İstanbul’da son günlerde tesirli olan yağışlar, mega kentin su gereksinimini karşılayan toplamda 868 milyon 683 bin metreküp kapasiteye sahip 10 barajın doluluk oranını arttırdı. Barajlara biriken toplam su ölçüsü, yaklaşık 757 milyon metreküp oldu.
- Reklam -
Yağışların akabinde doluluk oranları; Istrancalar ve Kazandere barajlarında yüzde 100’e, kentin su gereksiniminin büyük kısmını karşılayan Ömerli Barajı’nda ise yüzde 91,17’ye ulaştı.
Bu oran; Alibey Barajı’nda yüzde 80,69, Büyükçekmece Barajı’nda yüzde 88,62, Darlık Barajı’nda yüzde 96,99, Elmalı Barajı’nda yüzde 95,83, Pabuçdere Barajı’nda yüzde 96,02, Sazlıdere Barajı’nda yüzde 61,09 ve Terkos Barajı’nda yüzde 83,02 oldu.

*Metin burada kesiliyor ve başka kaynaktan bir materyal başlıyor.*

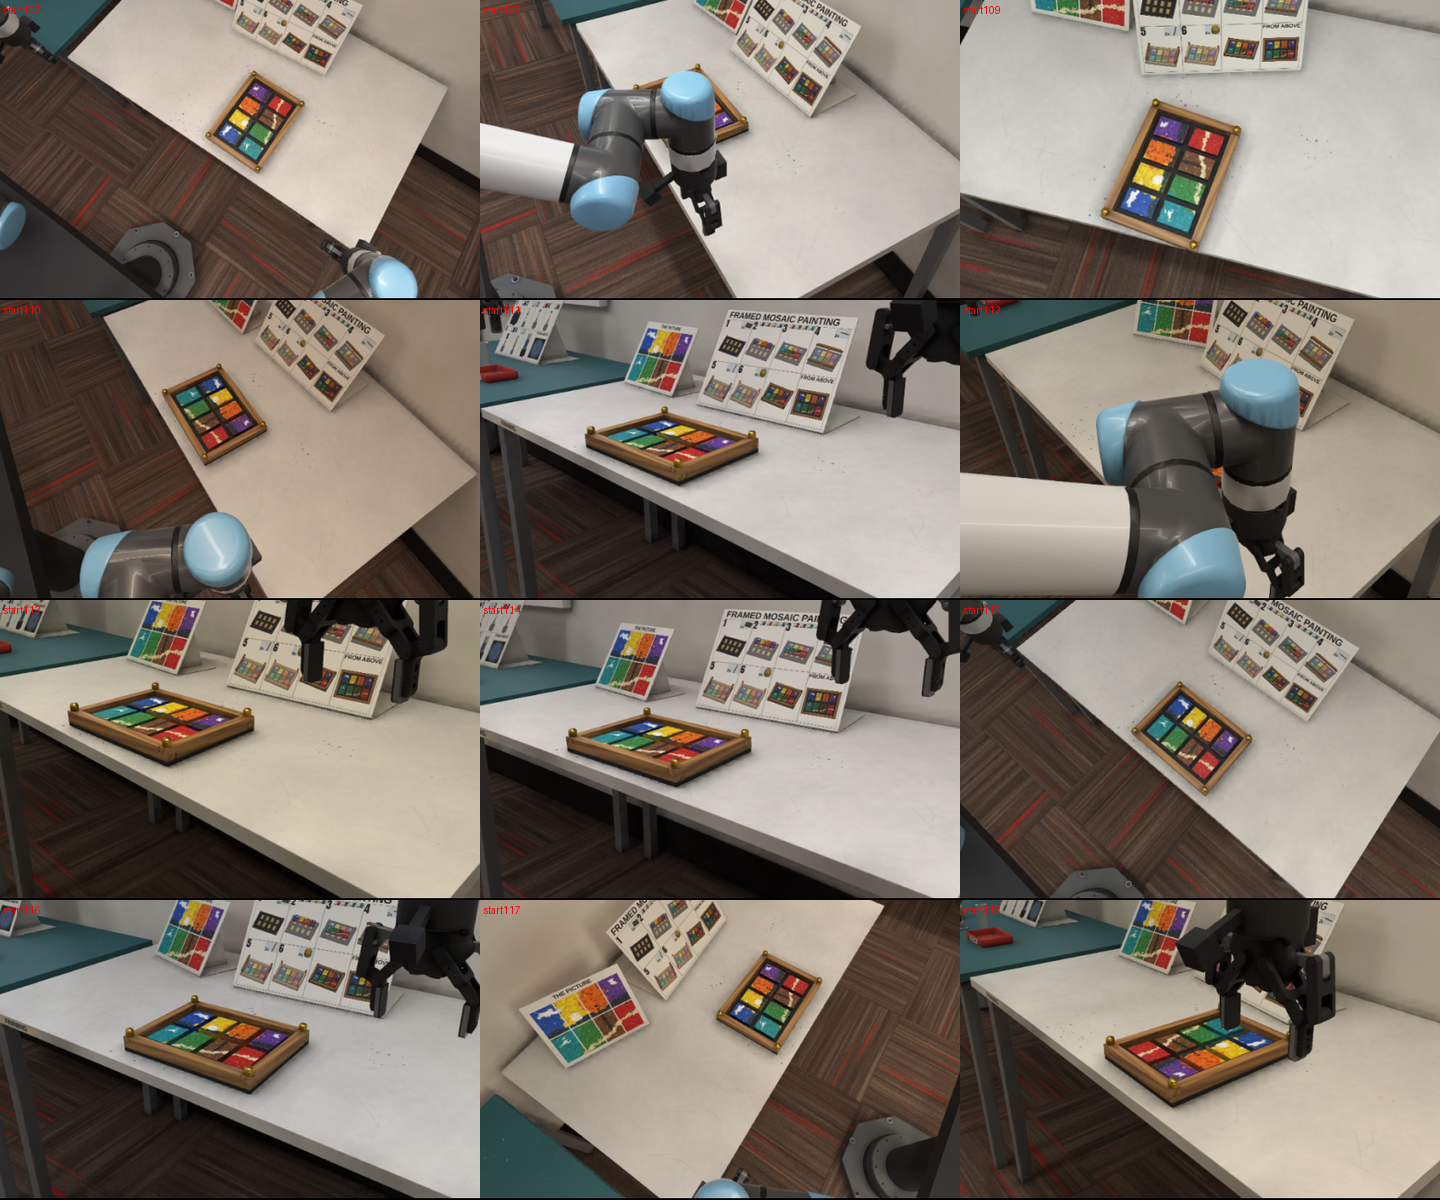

Sayılar İstanbulluların yüzünü güldürse de, barajlardaki kapasitenin sonlu olduğunu hatırlatan uzmanlar, su sorunu yaşama riski nedeniyle tüketim konusunda temkinli ve tasarruflu olunması uyarısı yaptı.
- Reklam -
‘Doluluk oranı sevindirici ancak temkinli olmak lazım’
İÜ Su Bilimleri Fakültesi Deniz ve İç Su Kaynakları İdaresi Anabilim Kısmı Öğretim Üyesi Prof. Dr. Meriç Albay, AA muhabirine, barajlardaki doluluk oranlarının artmasının sevindirici olduğunu söyledi.
Doluluk oranlarının su kalitesini etkilediğini belirten Prof. Dr. Albay, azalan suyun çabuk kirlendiğine vurgu yaptı.
İstanbul’un su muhtaçlığını karşılayan barajların son iki ayda yağışlarla dolmaya başladığını, bu hafta tesirli olan yağışlarla bir arada de barajların doluluk oranlarının yüzde 85’e ulaştığını belirten Albay, bunun sevindirici olduğunu lakin temkinli davranılması gerektiğini kaydetti.
Mevcut suyun dikkatli ve tasarruflu kullanılmasında fayda gördüğünü vurgulayan Albay, aksi durumda önümüzdeki devirde de su külfeti yaşanabileceğini tabir etti.
Albay, kente su sağlayan barajların doluluk oranlarının yüzde 100’e ulaşmasının bile muhtemel su düşüncelerinin önüne geçemeyeceğine dikkati çekerek, şöyle konuştu:
‘Su kültürünü anaokulundan itibaren çocuklarımıza vermemiz lazım’
Prof. Dr. Meriç Albay, İstanbul’un gerek kentleşme gerekse nüfus bakımından süratli büyüyen bir kent olduğuna işaret ederek, su tüketiminin artmasında göç ve yapılaşmanın da tesirli olduğunu söyledi.
Su derdinin yalnızca İstanbul’da değil, iklim değişikliğine bağlı olarak ülke genelinde yaşandığının altını çizen Albay, bu sorumluluğun herkese düştüğünü, yalnızca İstanbul değil Konya, İzmir, Ankara ve Gaziantep olsun öteki kentlerin de içme suyu barajlarının dikkatli takip edilmesi gerektiğini kaydetti.
Su havzalarının çok uygun denetim edilmesinin de kıymetini vurgulayan Albay, şöyle devam etti:
‘Gereksiz kullanım gelecekten çalıyor’
Gereksiz su tüketimini “gelecekten çalmak” halinde kıymetlendiren Albay, “Gereksiz açık musluk, sizin geleceğinizden çalıyor. Bir yıl sonra kullanacağınız suyu şimdiden tüketmiş oluyorsunuz. Şayet bir, iki ya da beş kazak yetiyorsa 7’nci, 10’uncu, 15’inci kazağı almamak lazım. Domates üretilirken, kazak yapılırken aslında tonlarca su tüketilmiştir. Bilgisayar, otomobil hiç fark etmez. Endüstriyel ve ziraî eserlerin tamamı için su tüketiyoruz. Bilelim ki gereksiz kullanım, gereksiz harcama aslında geleceğimizden çalıyor. Buna çok dikkat etmek lazım.” sözlerini kullandı.